Cette question provocatrice se veut d’attirer notre attention sur ce qui se passe chez nos voisins au Nord du Kenya, en Somalie, en Ethiopie et dans certaines parties de la Tanzanie : la sécheresse.

En vacances à Butembo, j’ai souvent vu mes nièces se réveiller à trois heures du matin pour avoir une goutte d’eau potable. Le scénario est presque quotidien pour beaucoup. Un scénario qui ne peut nous laisser indifférents.

Depuis plusieurs semaines, certains média se sont tournés vers la corne de l’Afrique où la sécheresse a déjà fait plusieurs victimes humaines et animales. Pour un peuple qui vit essentiellement de l’élevage, la mort de centaines de milliers de bêtes est dramatique. La sécheresse prolongée menace environ 17 millions de personnes et condamnent plusieurs personnes à parcourir jusqu’à plus de 90 Kms pour trouver un point d’eau pour leurs chameaux et leurs vaches. Mes nièces, elles, n’ont qu’à descendre quelques centaines de mètres pour avoir un peu d’eau pour le ménage ! Corne de l’Afrique loin de chez nous peut-être, mais les problèmes de sécheresse, leurs causes et leurs conséquences ne sont pas très loin de nous. Non seulement parce que nos villes connaissent des problèmes d’eau, mais aussi parce que le problème climatique est aujourd’hui une préoccupation globale. « Global warming » dit-on en Anglais, « réchauffement planétaire » en Français, et chacun peut certainement entendre cela dans sa langue.

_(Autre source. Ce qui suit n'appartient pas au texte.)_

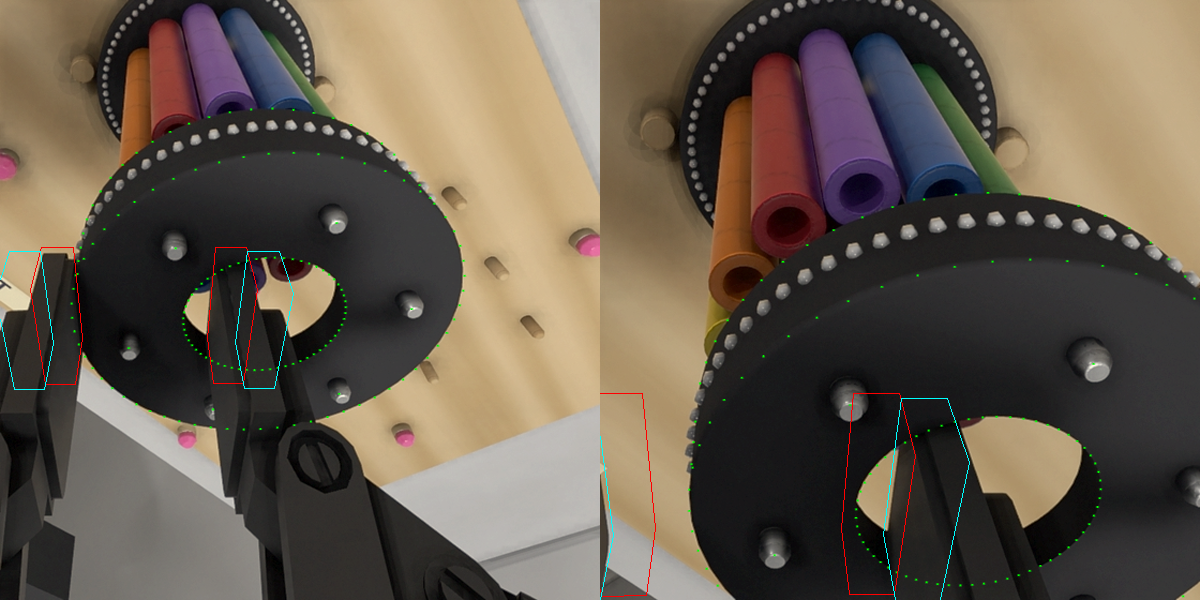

Parmi les causes du réchauffement planétaire ses trouvent des comportements humains peu soucieux de l’environnement. La dégradation de l’environnement est une question qui d’ailleurs passerait inaperçue si nous nous laissions trop distraire par les discours de nos politiciens qui font très peu mention du volet social dans leurs projets de société (quand ils en ont un bien sûr).

A l’Est de la RDC, particulièrement dans les deux Kivu qui nous sont plus familiers, les conflits actuels ont fait plusieurs victimes humaines, nul ne peut le nier. Mais il y a des victimes silencieuses qui parleront en cris de gémissement par leurs conséquences futures sur le climat du Kivu. Il s’agit de nos forêts et de nos écosystèmes qui, pendant des années ont contribué à l’équilibre climatique de chez nous et d’ailleurs. La situation a changé hélas ! Les paysans dans nos campagnes se plaignent désormais, eux aussi, du manque de pluie pour leurs cultures. Dans certaines zones où la population produisait à manger pour les besoins locaux et pour l’approvisionnement des villes, la sécheresse, l’érosion des sols, la chute des récoltes, et la carence alimentaire se fait désormais sentir. Et on doit dépendre du marché pour se nourrir. Près de chez nous !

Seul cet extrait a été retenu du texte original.